Understanding a serious complication for Hodgkin's lymphoma patients receiving an autologous stem-cell transplant
Hodgkin's lymphoma and non-Hodgkin's lymphoma) patients who receive stem cell transplantation can develop a deadly complication that may arise after the procedure. Between 6 to 8 percent of these transplant patients can develop therapy-related myelodysplasia/acute myeloid leukemia (t-MDS/AML), which is more common in older adults and is the leading cause of nonrelapse mortality in this group. It is generally believed that blood stem cells exposed to high doses of chemotherapy and other cytotoxic therapies suffer genetic damage that leads to t-MDS/AML, but some patients could also have a genetic predisposition to the disease.

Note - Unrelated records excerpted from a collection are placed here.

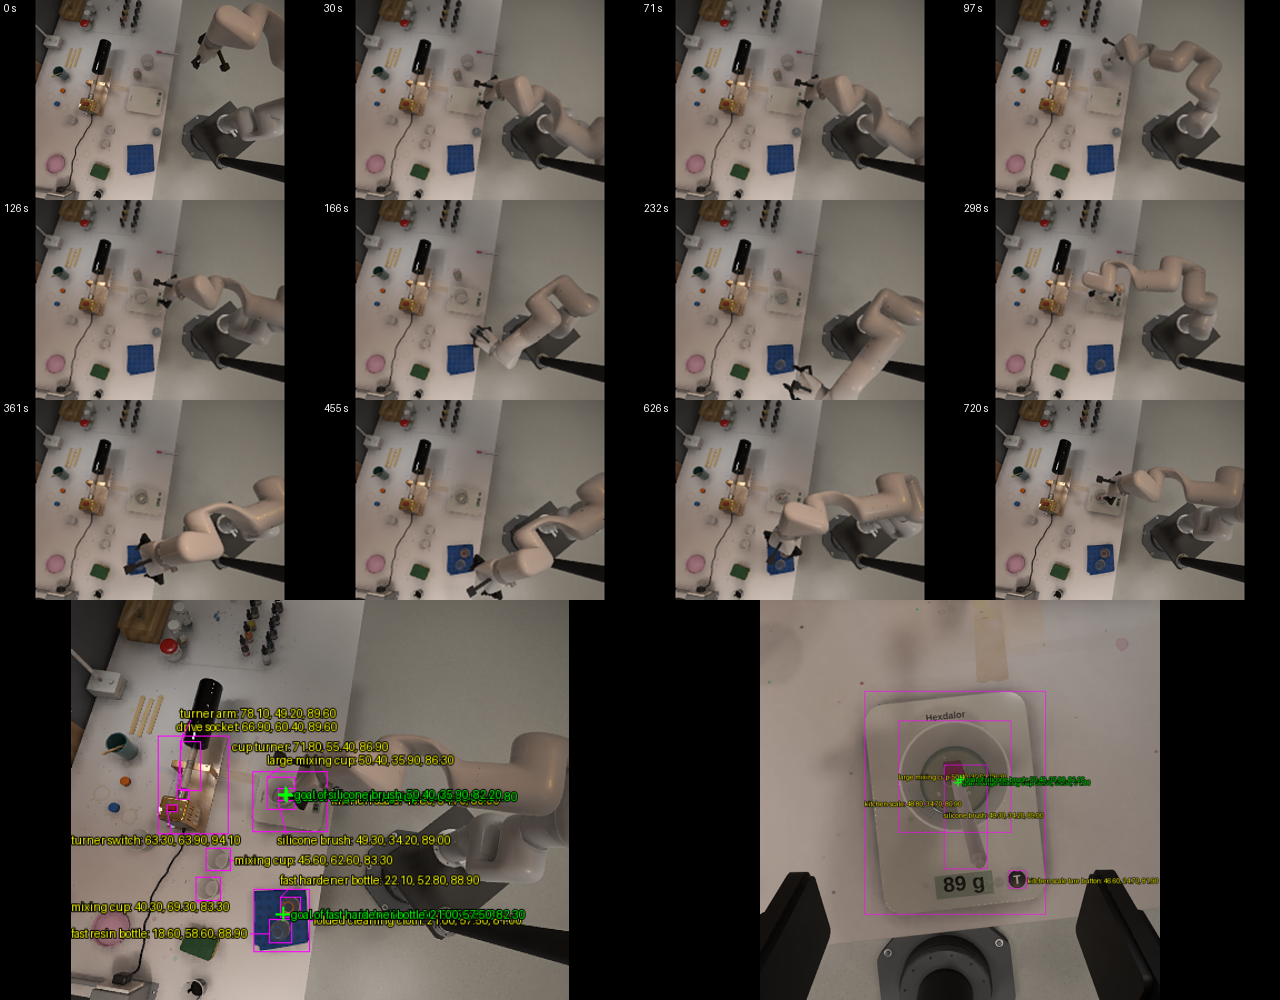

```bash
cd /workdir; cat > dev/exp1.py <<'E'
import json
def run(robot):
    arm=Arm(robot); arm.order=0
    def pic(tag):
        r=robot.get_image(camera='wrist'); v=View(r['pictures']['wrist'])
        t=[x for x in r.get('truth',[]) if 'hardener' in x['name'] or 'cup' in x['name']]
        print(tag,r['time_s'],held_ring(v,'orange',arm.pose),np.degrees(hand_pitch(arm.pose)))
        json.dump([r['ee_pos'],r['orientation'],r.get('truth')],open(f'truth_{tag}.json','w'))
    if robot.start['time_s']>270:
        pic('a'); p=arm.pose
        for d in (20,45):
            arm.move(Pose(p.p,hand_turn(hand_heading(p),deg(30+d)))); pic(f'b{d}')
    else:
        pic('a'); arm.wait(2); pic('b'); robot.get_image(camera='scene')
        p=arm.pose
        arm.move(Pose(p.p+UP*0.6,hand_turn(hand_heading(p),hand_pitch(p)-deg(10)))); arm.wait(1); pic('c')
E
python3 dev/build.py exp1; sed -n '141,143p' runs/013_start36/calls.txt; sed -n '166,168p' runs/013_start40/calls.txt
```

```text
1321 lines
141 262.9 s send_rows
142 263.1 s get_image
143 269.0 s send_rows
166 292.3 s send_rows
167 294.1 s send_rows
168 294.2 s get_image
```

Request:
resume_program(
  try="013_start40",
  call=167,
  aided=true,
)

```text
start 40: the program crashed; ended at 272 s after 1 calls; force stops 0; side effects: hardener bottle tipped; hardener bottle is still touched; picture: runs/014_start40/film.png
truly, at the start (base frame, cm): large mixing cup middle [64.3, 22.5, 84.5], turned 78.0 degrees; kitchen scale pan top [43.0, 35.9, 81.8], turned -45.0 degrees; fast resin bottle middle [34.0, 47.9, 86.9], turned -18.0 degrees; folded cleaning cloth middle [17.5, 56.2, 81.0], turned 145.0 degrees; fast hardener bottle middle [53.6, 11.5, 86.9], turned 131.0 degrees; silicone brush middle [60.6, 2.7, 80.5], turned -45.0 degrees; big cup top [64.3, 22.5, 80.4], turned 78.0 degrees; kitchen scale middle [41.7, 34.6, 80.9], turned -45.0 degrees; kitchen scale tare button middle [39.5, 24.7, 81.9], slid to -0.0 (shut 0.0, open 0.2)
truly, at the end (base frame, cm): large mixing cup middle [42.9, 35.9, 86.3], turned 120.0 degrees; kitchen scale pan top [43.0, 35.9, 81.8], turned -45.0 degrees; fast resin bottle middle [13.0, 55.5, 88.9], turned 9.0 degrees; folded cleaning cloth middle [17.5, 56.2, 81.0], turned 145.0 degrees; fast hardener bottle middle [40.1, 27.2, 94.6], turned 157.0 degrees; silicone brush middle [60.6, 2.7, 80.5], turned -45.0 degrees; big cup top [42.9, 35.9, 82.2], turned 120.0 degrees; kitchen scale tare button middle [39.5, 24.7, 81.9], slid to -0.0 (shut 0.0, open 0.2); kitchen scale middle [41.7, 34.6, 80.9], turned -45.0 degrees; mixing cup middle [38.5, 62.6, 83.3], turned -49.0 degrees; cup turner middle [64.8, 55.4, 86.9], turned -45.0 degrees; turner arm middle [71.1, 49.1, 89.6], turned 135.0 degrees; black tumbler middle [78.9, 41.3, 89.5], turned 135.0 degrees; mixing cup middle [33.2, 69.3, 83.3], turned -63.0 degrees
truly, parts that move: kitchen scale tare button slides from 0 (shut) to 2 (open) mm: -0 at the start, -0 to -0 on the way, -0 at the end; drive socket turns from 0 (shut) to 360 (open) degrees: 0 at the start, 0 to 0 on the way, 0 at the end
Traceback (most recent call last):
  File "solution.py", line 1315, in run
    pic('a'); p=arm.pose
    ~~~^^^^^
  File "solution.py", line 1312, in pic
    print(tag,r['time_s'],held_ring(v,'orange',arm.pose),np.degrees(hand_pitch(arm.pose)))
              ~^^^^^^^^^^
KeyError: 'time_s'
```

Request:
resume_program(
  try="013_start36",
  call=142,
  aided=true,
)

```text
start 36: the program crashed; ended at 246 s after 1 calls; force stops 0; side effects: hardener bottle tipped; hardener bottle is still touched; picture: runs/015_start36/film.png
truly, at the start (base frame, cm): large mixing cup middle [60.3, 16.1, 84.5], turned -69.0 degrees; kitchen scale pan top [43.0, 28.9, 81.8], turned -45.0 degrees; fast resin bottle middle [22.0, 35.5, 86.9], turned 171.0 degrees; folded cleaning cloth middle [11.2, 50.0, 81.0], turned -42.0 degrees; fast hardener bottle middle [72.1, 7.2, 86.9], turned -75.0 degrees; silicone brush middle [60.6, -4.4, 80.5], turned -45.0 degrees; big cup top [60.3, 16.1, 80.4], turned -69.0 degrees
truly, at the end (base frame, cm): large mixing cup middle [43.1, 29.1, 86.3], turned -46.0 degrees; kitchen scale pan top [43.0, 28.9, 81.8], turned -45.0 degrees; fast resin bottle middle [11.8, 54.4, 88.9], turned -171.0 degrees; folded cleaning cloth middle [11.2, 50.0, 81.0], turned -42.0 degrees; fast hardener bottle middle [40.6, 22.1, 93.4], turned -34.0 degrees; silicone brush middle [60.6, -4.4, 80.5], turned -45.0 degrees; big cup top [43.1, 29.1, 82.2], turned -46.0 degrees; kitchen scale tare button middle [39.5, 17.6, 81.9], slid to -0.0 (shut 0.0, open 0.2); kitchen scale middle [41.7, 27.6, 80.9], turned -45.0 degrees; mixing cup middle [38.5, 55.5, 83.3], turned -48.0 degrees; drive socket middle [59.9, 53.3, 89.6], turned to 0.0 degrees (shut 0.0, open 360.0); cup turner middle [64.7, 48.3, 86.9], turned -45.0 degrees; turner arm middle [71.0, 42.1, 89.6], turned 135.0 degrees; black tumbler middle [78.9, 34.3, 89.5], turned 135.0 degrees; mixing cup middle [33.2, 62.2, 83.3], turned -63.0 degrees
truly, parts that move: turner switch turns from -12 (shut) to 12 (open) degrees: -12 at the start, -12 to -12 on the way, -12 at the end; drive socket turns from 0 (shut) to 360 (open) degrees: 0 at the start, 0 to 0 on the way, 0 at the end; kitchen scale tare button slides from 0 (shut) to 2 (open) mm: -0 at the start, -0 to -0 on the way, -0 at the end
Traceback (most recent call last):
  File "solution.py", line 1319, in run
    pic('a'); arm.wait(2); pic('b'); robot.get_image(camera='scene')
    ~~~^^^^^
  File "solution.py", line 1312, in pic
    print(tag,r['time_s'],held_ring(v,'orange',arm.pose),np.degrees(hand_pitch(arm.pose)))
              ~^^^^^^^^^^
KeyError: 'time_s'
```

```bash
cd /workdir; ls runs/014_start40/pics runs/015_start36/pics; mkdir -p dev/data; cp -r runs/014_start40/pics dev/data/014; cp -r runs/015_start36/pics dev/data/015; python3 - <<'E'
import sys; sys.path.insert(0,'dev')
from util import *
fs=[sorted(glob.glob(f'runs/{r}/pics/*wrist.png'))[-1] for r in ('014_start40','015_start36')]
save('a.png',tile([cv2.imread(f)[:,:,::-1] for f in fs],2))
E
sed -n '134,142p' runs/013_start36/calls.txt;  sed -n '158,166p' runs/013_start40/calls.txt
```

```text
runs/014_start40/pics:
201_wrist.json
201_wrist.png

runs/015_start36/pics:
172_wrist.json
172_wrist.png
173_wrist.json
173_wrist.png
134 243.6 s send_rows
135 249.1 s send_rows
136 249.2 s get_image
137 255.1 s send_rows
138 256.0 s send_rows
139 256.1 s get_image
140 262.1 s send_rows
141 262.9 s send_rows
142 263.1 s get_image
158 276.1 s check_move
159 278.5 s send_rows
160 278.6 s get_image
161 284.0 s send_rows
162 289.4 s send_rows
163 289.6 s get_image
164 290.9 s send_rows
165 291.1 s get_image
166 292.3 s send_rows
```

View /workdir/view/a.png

Researchers at the University of Alabama at Birmingham, City of Hope, the University of Minnesota, University of Nebraska, St. Jude Children’s Research Hospital and Dana Farber Cancer Institute are developing a prediction model that includes clinical and genetic details to determine the probability of a patient developing t-MDS/AML. The research will help identify which patients are at risk for developing t-MDS/AML and what a medical team can do to personalize treatment and help prevent a patient from developing the disease.